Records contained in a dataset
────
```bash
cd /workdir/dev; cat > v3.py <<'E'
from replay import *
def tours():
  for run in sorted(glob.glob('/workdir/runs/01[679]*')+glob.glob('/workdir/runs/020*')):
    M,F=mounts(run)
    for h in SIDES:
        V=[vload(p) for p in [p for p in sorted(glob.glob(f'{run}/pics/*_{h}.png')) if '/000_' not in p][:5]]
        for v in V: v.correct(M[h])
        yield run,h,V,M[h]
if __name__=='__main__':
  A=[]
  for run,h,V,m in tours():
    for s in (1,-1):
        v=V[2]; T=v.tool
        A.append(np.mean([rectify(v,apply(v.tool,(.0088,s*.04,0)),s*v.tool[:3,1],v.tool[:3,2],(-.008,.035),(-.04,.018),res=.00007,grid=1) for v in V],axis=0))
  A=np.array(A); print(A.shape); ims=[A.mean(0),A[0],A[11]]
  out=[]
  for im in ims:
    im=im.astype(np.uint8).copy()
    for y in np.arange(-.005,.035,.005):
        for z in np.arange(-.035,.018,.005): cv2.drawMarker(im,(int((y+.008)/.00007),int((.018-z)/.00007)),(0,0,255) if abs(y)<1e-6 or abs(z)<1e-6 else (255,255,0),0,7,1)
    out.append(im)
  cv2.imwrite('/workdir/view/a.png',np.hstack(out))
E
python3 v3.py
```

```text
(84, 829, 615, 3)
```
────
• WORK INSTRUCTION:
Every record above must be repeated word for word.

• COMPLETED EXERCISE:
```bash
cd /workdir/dev; cat > v3.py <<'E'
from replay import *
def tours():
  for run in sorted(glob.glob('/workdir/runs/01[679]*')+glob.glob('/workdir/runs/020*')):
    M,F=mounts(run)
    for h in SIDES:
        V=[vload(p) for p in [p for p in sorted(glob.glob(f'{run}/pics/*_{h}.png')) if '/000_' not in p][:5]]
        for v in V: v.correct(M[h])
        yield run,h,V,M[h]
if __name__=='__main__':
  A=[]
  for run,h,V,m in tours():
    for s in (1,-1):
        v=V[2]; T=v.tool
        A.append(np.mean([rectify(v,apply(v.tool,(.0088,s*.04,0)),s*v.tool[:3,1],v.tool[:3,2],(-.008,.035),(-.04,.018),res=.00007,grid=1) for v in V],axis=0))
  A=np.array(A); print(A.shape); ims=[A.mean(0),A[0],A[11]]
  out=[]
  for im in ims:
    im=im.astype(np.uint8).copy()
    for y in np.arange(-.005,.035,.005):
        for z in np.arange(-.035,.018,.005): cv2.drawMarker(im,(int((y+.008)/.00007),int((.018-z)/.00007)),(0,0,255) if abs(y)<1e-6 or abs(z)<1e-6 else (255,255,0),0,7,1)
    out.append(im)
  cv2.imwrite('/workdir/view/a.png',np.hstack(out))
E
python3 v3.py
```

```text
(84, 829, 615, 3)
```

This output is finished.